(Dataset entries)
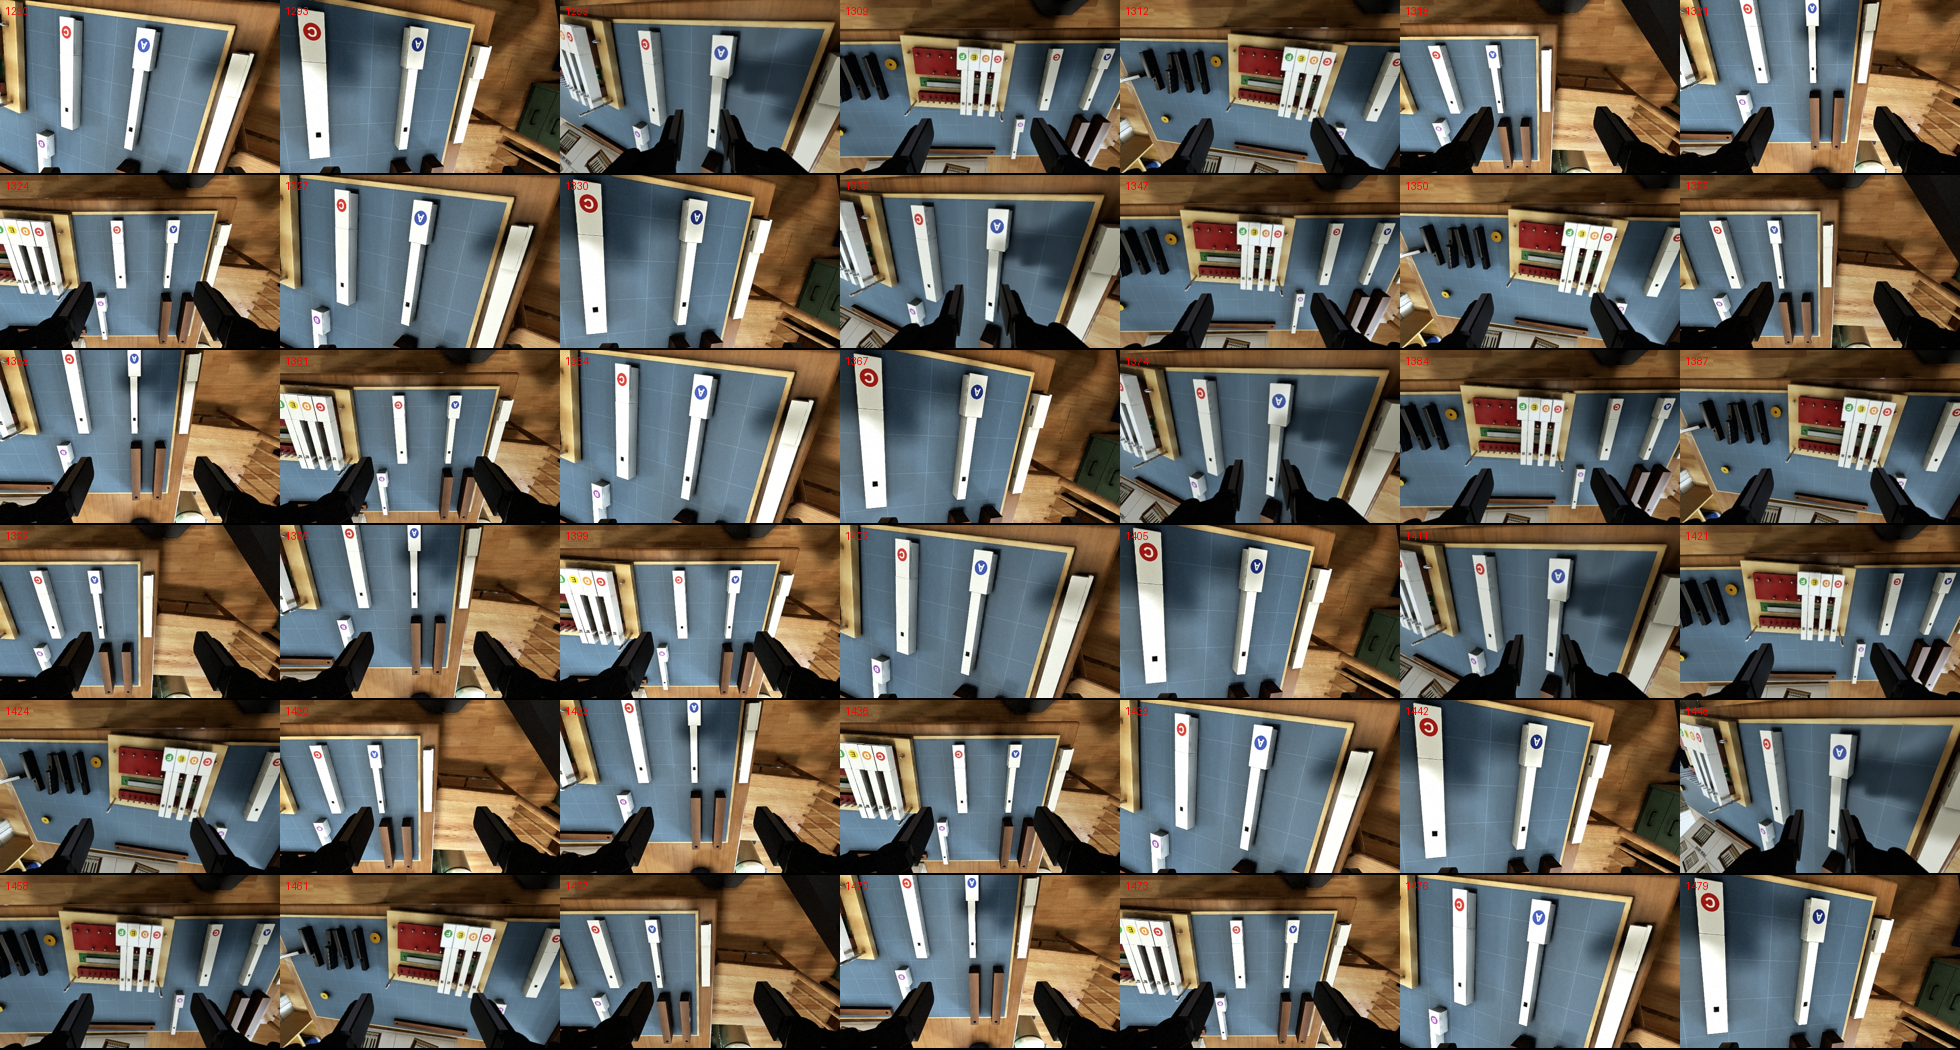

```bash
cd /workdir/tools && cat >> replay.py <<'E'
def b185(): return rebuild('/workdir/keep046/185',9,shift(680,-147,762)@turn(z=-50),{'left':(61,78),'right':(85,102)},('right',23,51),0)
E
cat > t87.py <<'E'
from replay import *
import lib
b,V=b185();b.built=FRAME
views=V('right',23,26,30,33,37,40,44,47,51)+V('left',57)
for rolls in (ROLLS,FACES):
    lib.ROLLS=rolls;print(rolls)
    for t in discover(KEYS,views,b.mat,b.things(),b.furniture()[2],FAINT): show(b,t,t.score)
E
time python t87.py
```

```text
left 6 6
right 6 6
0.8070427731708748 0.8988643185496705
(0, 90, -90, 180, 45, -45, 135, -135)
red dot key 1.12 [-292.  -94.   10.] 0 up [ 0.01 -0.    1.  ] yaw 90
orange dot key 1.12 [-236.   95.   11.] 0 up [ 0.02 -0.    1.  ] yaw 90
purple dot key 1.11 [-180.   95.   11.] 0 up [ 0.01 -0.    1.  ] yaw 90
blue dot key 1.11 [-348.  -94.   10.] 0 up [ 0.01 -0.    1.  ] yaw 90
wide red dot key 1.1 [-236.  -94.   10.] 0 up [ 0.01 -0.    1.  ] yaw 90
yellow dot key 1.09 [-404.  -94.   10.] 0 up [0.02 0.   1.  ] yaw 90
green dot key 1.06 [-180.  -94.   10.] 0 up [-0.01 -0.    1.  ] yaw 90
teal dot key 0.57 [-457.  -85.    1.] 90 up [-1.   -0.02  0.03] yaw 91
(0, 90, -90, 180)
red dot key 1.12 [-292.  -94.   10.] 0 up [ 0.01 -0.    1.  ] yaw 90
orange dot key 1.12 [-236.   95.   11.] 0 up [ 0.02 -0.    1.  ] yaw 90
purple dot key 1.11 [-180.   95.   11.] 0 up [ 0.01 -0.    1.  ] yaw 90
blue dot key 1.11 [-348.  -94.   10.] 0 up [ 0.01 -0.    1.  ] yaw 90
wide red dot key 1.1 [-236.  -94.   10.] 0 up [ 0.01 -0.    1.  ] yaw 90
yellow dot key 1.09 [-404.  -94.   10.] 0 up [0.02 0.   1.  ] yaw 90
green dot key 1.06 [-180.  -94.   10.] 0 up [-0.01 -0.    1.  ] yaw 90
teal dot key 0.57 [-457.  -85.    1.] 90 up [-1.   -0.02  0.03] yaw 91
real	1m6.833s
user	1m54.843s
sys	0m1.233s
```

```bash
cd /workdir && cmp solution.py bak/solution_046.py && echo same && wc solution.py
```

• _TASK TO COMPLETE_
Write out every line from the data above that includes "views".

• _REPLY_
views=V('right',23,26,30,33,37,40,44,47,51)+V('left',57)
    for t in discover(KEYS,views,b.mat,b.things(),b.furniture()[2],FAINT): show(b,t,t.score)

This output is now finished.